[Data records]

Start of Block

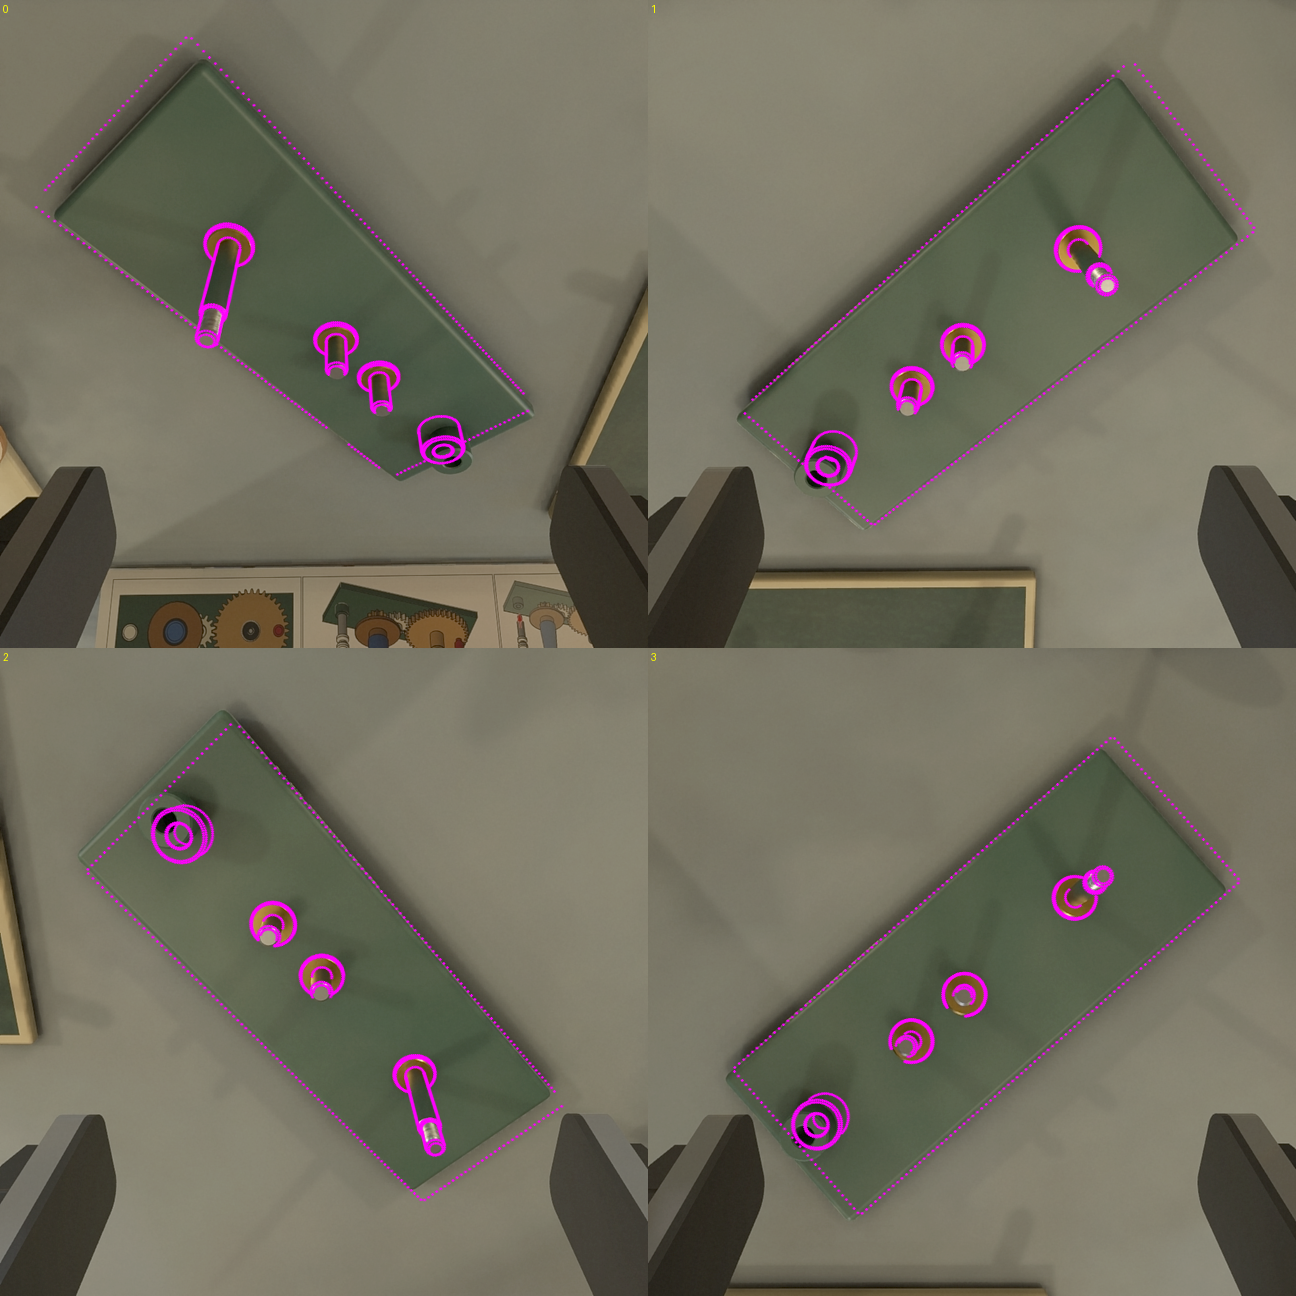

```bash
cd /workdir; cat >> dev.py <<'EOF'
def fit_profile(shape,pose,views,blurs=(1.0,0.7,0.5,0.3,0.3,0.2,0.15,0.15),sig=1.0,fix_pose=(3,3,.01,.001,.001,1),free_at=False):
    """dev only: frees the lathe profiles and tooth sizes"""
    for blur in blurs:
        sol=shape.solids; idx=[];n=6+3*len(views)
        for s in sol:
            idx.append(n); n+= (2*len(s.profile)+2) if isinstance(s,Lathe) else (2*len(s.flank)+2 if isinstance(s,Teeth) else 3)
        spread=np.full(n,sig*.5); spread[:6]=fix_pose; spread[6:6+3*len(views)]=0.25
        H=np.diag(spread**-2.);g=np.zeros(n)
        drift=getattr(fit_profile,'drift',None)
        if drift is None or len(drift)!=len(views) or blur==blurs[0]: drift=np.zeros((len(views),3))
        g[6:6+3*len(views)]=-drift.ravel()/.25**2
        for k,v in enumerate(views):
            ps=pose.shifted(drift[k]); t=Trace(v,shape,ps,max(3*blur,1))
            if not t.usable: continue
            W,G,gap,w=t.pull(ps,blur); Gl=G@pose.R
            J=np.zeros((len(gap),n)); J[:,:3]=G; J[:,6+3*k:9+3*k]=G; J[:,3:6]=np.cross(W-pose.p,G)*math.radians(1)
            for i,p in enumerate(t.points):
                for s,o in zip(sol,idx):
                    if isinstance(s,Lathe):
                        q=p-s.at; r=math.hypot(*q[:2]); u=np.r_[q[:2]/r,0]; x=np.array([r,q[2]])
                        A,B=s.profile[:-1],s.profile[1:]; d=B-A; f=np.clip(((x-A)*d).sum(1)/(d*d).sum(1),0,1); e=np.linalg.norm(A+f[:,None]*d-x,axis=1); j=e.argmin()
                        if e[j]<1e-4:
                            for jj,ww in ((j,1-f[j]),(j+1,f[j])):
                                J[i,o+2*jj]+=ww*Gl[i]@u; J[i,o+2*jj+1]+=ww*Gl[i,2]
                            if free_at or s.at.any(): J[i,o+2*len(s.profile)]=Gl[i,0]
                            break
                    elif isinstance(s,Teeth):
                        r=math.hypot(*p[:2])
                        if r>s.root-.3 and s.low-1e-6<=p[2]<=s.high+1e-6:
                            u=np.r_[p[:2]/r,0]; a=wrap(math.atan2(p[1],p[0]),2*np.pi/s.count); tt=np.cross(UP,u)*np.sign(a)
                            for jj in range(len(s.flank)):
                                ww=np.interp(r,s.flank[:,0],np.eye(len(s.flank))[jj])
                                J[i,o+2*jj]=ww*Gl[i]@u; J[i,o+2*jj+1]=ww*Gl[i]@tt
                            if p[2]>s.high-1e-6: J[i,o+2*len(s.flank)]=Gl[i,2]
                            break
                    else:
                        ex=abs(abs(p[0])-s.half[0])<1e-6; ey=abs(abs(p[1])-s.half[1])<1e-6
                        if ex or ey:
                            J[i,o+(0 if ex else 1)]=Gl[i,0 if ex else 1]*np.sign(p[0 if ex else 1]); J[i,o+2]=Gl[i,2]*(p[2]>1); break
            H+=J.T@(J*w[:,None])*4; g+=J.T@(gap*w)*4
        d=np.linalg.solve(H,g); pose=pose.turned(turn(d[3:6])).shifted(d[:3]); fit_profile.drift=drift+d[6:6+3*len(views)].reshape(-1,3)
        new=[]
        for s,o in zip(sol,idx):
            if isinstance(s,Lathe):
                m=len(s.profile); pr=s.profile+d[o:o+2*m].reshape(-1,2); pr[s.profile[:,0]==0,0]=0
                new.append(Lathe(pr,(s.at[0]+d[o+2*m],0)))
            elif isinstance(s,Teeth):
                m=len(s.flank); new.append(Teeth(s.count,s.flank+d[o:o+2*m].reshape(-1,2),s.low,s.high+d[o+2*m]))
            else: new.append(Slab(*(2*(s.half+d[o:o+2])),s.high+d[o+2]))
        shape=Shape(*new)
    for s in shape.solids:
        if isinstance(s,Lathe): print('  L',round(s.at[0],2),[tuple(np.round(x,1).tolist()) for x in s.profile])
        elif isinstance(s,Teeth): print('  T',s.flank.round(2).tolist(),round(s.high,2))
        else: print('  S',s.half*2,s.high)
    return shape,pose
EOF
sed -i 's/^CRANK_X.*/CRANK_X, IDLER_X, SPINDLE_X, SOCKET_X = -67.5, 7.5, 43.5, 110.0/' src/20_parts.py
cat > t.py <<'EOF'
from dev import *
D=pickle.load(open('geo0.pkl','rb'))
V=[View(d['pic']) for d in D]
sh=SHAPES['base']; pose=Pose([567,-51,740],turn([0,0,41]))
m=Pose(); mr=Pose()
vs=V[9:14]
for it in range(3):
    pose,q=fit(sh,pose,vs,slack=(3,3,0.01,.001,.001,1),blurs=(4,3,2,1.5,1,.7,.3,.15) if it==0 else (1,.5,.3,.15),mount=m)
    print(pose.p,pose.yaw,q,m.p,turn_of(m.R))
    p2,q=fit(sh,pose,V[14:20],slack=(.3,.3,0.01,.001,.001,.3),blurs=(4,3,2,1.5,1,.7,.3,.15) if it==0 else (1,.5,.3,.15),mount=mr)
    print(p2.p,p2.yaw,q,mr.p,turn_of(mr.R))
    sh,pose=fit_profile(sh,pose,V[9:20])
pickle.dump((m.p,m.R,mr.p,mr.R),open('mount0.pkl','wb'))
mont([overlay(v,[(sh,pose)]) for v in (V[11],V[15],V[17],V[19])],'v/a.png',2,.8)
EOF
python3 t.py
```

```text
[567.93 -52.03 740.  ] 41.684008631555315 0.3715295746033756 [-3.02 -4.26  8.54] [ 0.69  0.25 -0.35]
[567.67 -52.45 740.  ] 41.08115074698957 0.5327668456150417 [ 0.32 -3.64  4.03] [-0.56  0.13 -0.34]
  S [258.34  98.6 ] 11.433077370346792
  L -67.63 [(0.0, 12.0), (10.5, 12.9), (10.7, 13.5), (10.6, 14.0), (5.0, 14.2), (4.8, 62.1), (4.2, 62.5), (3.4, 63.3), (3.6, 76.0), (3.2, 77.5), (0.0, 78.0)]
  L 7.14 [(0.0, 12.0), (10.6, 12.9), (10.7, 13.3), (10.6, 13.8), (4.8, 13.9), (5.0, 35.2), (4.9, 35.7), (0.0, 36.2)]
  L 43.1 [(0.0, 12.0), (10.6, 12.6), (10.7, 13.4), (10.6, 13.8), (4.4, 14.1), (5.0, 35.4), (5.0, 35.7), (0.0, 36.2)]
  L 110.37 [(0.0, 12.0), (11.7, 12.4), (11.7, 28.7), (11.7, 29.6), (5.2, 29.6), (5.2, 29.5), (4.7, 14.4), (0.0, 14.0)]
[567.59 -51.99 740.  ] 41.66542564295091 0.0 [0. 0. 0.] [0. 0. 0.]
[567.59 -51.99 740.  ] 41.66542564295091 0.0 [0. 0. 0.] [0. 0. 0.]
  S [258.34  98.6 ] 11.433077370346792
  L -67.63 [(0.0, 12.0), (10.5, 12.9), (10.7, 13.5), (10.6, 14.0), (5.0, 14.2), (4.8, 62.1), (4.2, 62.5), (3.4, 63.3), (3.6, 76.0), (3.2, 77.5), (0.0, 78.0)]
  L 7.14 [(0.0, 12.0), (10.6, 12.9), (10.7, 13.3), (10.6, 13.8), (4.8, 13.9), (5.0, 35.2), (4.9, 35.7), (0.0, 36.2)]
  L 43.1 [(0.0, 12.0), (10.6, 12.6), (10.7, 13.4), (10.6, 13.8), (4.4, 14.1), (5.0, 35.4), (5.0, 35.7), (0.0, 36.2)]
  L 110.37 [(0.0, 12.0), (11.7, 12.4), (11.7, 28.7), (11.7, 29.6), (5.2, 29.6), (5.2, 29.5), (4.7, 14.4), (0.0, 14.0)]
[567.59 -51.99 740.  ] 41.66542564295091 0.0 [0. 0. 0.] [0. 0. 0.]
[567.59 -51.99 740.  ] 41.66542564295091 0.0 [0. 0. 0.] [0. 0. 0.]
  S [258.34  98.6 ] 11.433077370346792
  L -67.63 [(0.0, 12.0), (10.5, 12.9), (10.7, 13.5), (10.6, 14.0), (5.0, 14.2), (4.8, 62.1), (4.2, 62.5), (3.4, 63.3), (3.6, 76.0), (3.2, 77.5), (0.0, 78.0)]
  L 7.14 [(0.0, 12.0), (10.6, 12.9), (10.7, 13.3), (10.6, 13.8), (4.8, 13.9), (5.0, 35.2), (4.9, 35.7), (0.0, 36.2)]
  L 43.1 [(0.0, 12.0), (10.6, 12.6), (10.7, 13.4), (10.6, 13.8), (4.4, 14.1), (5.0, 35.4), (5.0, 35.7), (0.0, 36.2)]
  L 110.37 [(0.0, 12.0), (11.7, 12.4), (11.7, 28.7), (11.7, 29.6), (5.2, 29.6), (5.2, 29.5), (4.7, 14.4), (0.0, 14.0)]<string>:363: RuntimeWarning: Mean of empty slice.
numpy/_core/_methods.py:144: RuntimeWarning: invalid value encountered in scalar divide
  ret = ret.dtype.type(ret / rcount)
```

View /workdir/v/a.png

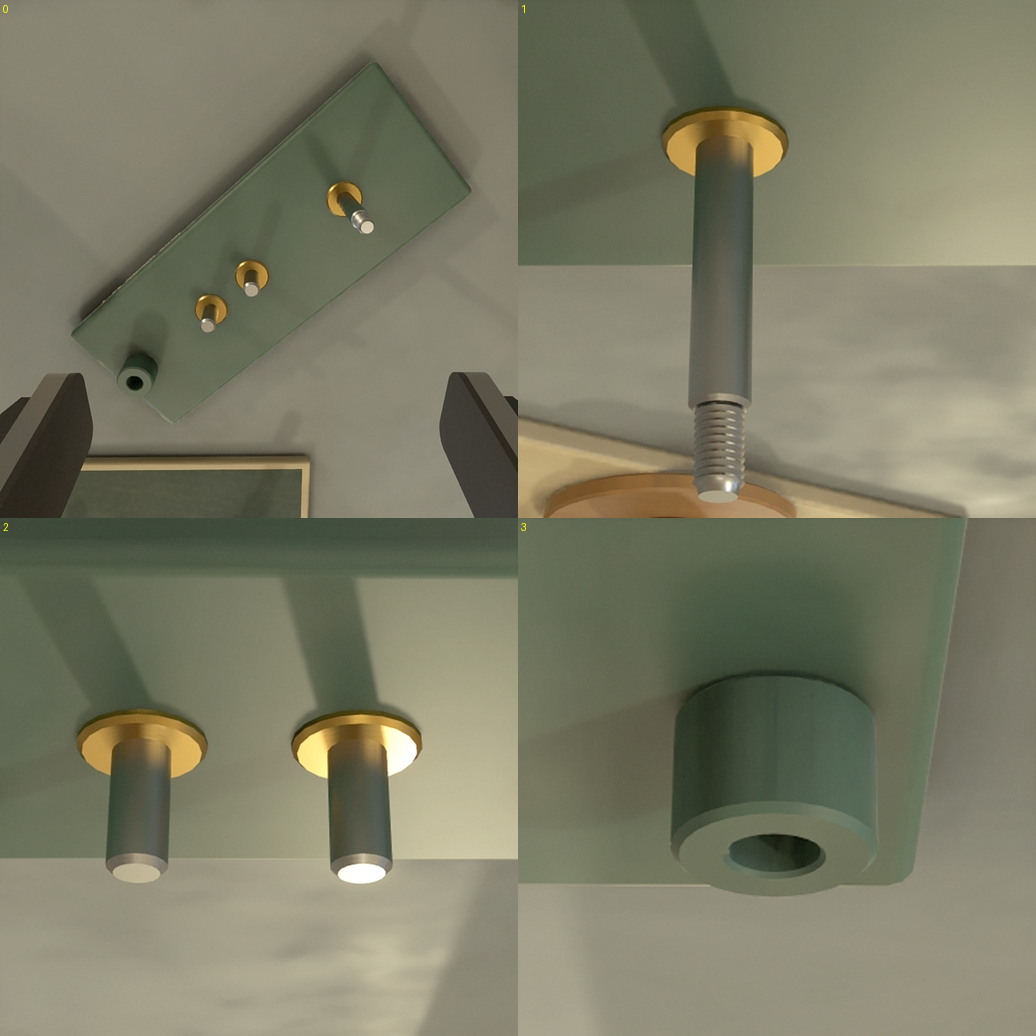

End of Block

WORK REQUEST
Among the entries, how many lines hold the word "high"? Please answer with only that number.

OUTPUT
6